If you don’t fancy making a fuss, you can always roast the lamb (flavoured with rosemary and garlic) and instead of the goat’s cheese sauce, substitute with roast potatoes (patate al forno) and a mixed salad side (insalata mista). And most importantly, don’t forget the wine!
Barbaresco, the Italian red made with the Nebbiolo grape is an elegant accompaniment for your Easter meal. This wine is produced on the hillsides and vineyards near the commune of Barbaresco, Neive, and Treiso in the Langhe, just to the east of Alba. As it is made from the same grape variety as its big brother Barolo, the two wines do share some characteristics, but there are also differences.
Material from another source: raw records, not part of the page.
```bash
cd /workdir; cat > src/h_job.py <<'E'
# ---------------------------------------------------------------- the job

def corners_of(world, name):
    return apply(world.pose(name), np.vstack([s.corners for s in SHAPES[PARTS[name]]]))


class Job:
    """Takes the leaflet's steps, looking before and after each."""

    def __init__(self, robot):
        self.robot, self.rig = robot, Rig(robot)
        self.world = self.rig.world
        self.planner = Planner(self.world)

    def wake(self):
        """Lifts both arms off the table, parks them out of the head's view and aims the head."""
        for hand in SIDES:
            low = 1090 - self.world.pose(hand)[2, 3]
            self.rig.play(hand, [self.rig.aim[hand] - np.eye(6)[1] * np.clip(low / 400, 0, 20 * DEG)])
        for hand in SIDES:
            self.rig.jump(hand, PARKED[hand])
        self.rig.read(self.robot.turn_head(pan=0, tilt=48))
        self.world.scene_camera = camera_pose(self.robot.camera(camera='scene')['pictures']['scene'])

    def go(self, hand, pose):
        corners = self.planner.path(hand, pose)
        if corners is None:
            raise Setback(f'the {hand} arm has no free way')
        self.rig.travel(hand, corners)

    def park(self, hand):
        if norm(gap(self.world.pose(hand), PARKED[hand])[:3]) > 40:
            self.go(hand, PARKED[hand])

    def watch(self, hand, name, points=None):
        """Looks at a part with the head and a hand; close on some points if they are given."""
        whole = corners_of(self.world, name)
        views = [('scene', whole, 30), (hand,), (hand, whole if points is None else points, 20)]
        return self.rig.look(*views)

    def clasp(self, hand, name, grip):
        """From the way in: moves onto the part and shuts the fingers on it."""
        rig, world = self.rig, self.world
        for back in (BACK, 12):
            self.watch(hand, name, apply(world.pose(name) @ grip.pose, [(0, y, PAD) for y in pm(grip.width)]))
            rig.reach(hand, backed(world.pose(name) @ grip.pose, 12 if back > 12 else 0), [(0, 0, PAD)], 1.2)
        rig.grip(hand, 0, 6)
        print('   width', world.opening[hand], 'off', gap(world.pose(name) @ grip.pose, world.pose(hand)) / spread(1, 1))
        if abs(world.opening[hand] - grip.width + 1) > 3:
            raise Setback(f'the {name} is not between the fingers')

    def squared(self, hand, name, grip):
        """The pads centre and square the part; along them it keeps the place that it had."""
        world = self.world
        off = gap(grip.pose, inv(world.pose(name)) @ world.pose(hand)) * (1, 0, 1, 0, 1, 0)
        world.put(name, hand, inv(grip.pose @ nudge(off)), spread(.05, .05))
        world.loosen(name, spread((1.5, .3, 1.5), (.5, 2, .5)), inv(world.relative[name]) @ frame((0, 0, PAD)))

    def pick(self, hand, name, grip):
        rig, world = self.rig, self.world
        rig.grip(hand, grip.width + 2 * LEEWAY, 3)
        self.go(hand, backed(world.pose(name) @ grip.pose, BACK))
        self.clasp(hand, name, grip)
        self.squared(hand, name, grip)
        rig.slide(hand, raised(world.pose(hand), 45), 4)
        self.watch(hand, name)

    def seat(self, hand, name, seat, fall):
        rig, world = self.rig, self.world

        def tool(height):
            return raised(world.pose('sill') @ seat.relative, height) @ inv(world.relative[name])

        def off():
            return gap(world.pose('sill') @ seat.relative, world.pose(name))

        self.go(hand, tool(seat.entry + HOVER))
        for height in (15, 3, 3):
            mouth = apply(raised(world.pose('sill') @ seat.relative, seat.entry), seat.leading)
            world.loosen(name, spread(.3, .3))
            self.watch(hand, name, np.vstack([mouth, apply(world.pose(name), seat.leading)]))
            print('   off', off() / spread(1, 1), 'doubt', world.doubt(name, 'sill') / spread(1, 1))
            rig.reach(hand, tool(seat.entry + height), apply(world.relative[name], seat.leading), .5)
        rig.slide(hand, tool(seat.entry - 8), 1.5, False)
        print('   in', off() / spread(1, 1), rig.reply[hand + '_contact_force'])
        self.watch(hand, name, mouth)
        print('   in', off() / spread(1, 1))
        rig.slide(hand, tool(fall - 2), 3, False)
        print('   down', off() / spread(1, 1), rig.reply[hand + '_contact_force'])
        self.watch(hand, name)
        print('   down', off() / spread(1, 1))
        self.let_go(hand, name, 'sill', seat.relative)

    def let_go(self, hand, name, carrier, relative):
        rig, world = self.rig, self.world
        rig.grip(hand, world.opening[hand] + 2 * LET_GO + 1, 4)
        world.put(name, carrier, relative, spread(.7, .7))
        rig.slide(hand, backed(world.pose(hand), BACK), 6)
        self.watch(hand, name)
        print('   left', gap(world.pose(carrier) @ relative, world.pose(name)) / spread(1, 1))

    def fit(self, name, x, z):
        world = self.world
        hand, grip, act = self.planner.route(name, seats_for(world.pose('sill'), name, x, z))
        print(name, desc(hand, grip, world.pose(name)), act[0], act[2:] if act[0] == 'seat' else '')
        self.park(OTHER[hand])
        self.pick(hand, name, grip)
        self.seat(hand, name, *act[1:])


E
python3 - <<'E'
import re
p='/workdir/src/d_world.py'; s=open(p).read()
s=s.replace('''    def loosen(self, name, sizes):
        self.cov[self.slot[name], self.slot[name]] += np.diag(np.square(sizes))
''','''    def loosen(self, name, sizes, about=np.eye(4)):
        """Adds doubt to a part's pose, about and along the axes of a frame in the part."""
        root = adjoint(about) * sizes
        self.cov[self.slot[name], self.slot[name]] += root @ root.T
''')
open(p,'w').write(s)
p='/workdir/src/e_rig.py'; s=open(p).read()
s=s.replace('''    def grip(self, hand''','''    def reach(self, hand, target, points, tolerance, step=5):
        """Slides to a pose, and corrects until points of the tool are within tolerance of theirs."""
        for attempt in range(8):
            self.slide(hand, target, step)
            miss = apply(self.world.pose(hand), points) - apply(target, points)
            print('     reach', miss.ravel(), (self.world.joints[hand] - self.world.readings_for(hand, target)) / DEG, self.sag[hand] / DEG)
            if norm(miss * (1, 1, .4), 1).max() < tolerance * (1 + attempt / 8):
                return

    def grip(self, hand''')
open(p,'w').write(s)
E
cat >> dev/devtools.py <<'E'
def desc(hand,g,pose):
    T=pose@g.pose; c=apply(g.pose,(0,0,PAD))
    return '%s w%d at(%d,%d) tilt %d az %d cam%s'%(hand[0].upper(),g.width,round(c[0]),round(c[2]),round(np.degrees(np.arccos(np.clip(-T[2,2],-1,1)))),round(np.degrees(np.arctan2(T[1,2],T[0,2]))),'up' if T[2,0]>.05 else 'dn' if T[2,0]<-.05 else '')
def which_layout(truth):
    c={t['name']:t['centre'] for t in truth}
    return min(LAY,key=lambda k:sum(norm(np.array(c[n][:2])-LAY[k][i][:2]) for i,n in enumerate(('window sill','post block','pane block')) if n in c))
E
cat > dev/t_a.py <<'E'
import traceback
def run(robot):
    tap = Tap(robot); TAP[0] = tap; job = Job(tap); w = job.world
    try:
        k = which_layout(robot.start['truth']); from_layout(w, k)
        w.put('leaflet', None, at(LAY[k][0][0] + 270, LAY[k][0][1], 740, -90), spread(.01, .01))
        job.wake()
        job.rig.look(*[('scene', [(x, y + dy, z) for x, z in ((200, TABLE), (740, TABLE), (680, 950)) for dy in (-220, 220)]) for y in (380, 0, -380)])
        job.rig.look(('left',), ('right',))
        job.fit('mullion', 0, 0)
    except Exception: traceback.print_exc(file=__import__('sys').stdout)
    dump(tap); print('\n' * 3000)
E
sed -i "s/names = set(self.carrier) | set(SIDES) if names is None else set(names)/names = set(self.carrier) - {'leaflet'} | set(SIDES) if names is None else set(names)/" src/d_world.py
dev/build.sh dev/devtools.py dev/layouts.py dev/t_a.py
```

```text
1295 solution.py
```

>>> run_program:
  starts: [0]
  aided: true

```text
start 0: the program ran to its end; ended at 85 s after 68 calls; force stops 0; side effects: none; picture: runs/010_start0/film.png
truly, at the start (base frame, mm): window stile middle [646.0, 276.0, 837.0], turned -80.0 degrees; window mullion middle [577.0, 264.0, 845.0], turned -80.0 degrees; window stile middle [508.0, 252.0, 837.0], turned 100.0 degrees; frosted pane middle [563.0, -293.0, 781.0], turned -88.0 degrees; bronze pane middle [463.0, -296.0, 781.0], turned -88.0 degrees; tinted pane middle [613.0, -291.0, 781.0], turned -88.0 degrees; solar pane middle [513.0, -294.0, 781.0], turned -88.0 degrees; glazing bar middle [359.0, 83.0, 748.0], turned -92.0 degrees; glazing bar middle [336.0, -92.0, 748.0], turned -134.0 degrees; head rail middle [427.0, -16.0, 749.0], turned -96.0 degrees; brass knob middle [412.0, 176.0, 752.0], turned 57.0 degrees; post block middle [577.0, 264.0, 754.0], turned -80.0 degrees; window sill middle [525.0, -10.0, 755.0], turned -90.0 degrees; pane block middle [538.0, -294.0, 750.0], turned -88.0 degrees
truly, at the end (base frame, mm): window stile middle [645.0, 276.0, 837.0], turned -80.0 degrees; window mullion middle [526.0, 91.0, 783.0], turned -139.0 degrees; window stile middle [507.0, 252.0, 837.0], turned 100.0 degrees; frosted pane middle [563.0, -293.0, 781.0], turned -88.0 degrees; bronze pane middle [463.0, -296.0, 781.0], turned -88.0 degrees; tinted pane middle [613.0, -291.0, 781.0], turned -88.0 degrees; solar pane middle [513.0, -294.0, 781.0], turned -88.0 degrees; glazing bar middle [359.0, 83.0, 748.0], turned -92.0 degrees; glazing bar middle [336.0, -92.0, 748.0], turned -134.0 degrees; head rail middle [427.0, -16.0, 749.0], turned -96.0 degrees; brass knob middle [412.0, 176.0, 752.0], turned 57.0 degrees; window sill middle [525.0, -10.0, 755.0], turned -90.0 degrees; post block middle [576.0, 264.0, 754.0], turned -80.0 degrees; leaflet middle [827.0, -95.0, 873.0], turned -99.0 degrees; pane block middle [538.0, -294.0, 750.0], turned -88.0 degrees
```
The sea breeze reaches the Barbaresco growing zones earlier, which allows the grapes to ripen before those in the Barolo areas, altering its aromatic and taste profile and creating altogether a different wine.
Gaja is one of the best and most well-known Barbaresco producers, but there are many other great winemakers to be found, as well. Photo from Alessandro, Creative Commons
Pleasantly aromatic with floral bouquets of roses and violets and notes of cherry, truffle and fennel, it is lighter in colour and body than Barolo but is nevertheless well structured. To obtain DOCG status it has to age for a minimum of 2 years (with at least one year in oak barrels). To go to Riserva status, that extends up to 4 years. The best examples of Barbaresco are generally consumed 5-10 years after bottling.
You’re ready to go! Happy Easter & cin cin
Lara Statham was born in the UK. She has lived in Greece, Hungary, Jordan and Egypt but has called Turin, Piedmont home for the past 17 years. A fan of Piedmontese cuisine and wines, with a penchant for Langhe’s reds, she writes for www.turinitalyguide.com an online travel guide and lifestyle blog about Turin and Piedmont.